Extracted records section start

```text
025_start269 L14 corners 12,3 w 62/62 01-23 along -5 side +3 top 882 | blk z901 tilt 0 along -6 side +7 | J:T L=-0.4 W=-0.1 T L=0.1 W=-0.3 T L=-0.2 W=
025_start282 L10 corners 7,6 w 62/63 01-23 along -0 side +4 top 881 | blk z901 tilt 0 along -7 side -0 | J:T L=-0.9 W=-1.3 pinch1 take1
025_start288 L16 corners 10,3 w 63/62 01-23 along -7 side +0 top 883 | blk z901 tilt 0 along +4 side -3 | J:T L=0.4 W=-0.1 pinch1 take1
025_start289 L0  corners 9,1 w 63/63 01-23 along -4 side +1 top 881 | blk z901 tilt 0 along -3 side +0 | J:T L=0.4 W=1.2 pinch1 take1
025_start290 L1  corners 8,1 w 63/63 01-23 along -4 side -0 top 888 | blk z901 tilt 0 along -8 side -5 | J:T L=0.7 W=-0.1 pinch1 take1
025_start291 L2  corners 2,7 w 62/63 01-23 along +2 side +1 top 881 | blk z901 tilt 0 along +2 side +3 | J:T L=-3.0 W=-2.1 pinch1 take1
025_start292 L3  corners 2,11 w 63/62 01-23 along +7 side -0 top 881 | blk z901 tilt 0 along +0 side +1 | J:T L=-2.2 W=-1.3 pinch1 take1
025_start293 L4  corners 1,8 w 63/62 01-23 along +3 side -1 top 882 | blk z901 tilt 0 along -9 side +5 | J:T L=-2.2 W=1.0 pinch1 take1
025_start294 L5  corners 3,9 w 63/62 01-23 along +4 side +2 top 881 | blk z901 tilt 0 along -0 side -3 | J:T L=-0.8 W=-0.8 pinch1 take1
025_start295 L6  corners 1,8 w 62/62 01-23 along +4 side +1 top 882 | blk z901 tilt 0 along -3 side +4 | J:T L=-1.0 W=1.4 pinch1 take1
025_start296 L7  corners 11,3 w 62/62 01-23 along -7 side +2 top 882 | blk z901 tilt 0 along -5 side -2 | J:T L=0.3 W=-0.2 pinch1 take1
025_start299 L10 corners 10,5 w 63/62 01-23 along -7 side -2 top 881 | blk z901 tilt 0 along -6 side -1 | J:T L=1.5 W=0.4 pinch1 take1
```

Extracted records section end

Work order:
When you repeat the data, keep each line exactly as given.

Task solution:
```text
025_start269 L14 corners 12,3 w 62/62 01-23 along -5 side +3 top 882 | blk z901 tilt 0 along -6 side +7 | J:T L=-0.4 W=-0.1 T L=0.1 W=-0.3 T L=-0.2 W=
025_start282 L10 corners 7,6 w 62/63 01-23 along -0 side +4 top 881 | blk z901 tilt 0 along -7 side -0 | J:T L=-0.9 W=-1.3 pinch1 take1
025_start288 L16 corners 10,3 w 63/62 01-23 along -7 side +0 top 883 | blk z901 tilt 0 along +4 side -3 | J:T L=0.4 W=-0.1 pinch1 take1
025_start289 L0  corners 9,1 w 63/63 01-23 along -4 side +1 top 881 | blk z901 tilt 0 along -3 side +0 | J:T L=0.4 W=1.2 pinch1 take1
025_start290 L1  corners 8,1 w 63/63 01-23 along -4 side -0 top 888 | blk z901 tilt 0 along -8 side -5 | J:T L=0.7 W=-0.1 pinch1 take1
025_start291 L2  corners 2,7 w 62/63 01-23 along +2 side +1 top 881 | blk z901 tilt 0 along +2 side +3 | J:T L=-3.0 W=-2.1 pinch1 take1
025_start292 L3  corners 2,11 w 63/62 01-23 along +7 side -0 top 881 | blk z901 tilt 0 along +0 side +1 | J:T L=-2.2 W=-1.3 pinch1 take1
025_start293 L4  corners 1,8 w 63/62 01-23 along +3 side -1 top 882 | blk z901 tilt 0 along -9 side +5 | J:T L=-2.2 W=1.0 pinch1 take1
025_start294 L5  corners 3,9 w 63/62 01-23 along +4 side +2 top 881 | blk z901 tilt 0 along -0 side -3 | J:T L=-0.8 W=-0.8 pinch1 take1
025_start295 L6  corners 1,8 w 62/62 01-23 along +4 side +1 top 882 | blk z901 tilt 0 along -3 side +4 | J:T L=-1.0 W=1.4 pinch1 take1
025_start296 L7  corners 11,3 w 62/62 01-23 along -7 side +2 top 882 | blk z901 tilt 0 along -5 side -2 | J:T L=0.3 W=-0.2 pinch1 take1
025_start299 L10 corners 10,5 w 63/62 01-23 along -7 side -2 top 881 | blk z901 tilt 0 along -6 side -1 | J:T L=1.5 W=0.4 pinch1 take1
```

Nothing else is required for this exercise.